As I was standing in what was apparently the land’s memory, I wondered how I had ended up here. I also considered that I was not exactly the best person to be here, because clearly, the situation at hand demanded some first-class adulting skills and life skills in general, and I didn’t have any of those. I lived for my cute cat socks and loved my big strong mate, but I’d never done taxes, never gone to a job interview, nor had I mastered anything more complicated than booking the trip to Ireland and arranging for the hotel, really.
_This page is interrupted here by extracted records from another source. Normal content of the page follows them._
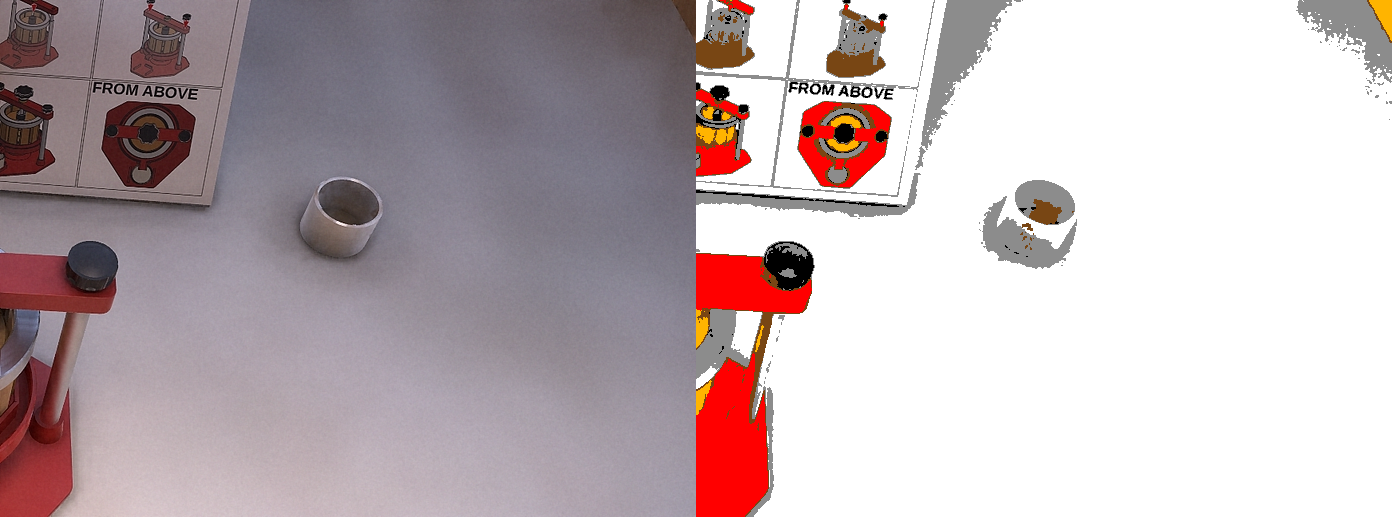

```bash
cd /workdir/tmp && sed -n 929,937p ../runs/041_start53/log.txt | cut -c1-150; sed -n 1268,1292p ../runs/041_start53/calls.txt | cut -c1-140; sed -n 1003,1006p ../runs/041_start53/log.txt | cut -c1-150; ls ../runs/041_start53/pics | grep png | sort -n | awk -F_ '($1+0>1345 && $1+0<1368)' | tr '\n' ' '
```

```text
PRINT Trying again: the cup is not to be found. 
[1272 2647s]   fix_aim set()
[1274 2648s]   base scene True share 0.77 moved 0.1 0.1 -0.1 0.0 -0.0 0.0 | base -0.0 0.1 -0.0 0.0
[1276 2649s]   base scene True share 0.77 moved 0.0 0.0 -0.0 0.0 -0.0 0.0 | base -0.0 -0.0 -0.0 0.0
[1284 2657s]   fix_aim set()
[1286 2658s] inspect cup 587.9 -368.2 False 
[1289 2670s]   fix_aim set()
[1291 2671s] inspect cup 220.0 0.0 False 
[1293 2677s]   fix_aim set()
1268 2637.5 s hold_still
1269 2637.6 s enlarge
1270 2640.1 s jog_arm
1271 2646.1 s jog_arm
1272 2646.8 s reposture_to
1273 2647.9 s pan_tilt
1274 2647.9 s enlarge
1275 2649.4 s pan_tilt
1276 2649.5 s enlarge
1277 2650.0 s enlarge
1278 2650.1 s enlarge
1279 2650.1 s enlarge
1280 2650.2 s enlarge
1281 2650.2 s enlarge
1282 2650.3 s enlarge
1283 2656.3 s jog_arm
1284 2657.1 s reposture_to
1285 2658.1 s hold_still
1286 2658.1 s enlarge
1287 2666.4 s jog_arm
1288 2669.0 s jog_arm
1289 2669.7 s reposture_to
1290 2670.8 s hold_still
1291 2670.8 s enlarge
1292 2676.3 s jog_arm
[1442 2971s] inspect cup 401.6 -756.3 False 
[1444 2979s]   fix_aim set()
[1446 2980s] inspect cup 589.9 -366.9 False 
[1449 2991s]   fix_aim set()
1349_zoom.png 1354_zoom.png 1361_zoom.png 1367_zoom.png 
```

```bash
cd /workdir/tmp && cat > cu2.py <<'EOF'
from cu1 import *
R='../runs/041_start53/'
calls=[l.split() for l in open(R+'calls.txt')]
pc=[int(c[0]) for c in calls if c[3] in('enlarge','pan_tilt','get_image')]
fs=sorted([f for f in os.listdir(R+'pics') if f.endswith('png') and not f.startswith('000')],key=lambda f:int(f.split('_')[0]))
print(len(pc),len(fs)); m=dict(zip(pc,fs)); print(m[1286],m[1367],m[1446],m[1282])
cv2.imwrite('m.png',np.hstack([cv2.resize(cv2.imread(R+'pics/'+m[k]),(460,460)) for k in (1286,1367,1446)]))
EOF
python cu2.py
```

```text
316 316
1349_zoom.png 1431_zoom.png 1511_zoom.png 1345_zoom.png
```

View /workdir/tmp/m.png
And yet the land, if that was what the presence was, clearly wanted to tell me things, things I didn’t want to know. I didn’t want to think about what the cola asshats would have done to Vergis, what the humans had done to the girl who’d had fire in those green eyes when I’d seen her, running and hiding and calling the fog. I just…wanted to be background. Sweet shrubbery, swaying in imagined wind. I wanted nothing to do with danger and murder and other horrible things. Being pursued by bears was not for me, I’d recently learned.
“I don’t understand what any of this means.” I dug my fingers into my hair and almost screamed at the fog. “I don’t even know what all this anointing means.”
When one of you drinks from a sacred spring or bathes in it, when one of you touches a sacred stone or sleeps in a sacred clearing, that is anointing. Though the clearings are gone now, and the springs are long since tainted. There is only this now. The fog curled around the Stone. Before you, I thought there’d never be another, not when the last of your bloodline left these shores.
“Right. Sorry Gran emigrated. Look, can I go back to the guys now? They were about to kill the cola asshat, but maybe I can get them to just kick him out, so uhm…” I gestured. At wibbly wobbly fog.
The presence sort of pushed into my mind like a migraine. It was frustrated, I realized. It was stalling.
They stole from your bloodline. They tried to make themselves better than they were. As if they could ever be anointed like the true bloodline. As if kingship were magic.
I sighed. “Okay, so people are assholes. What else is new?”
The presence was still agitated. It wanted me to see something.
Before, they clad your kind in white, but it was respect. It was not so you’d be used.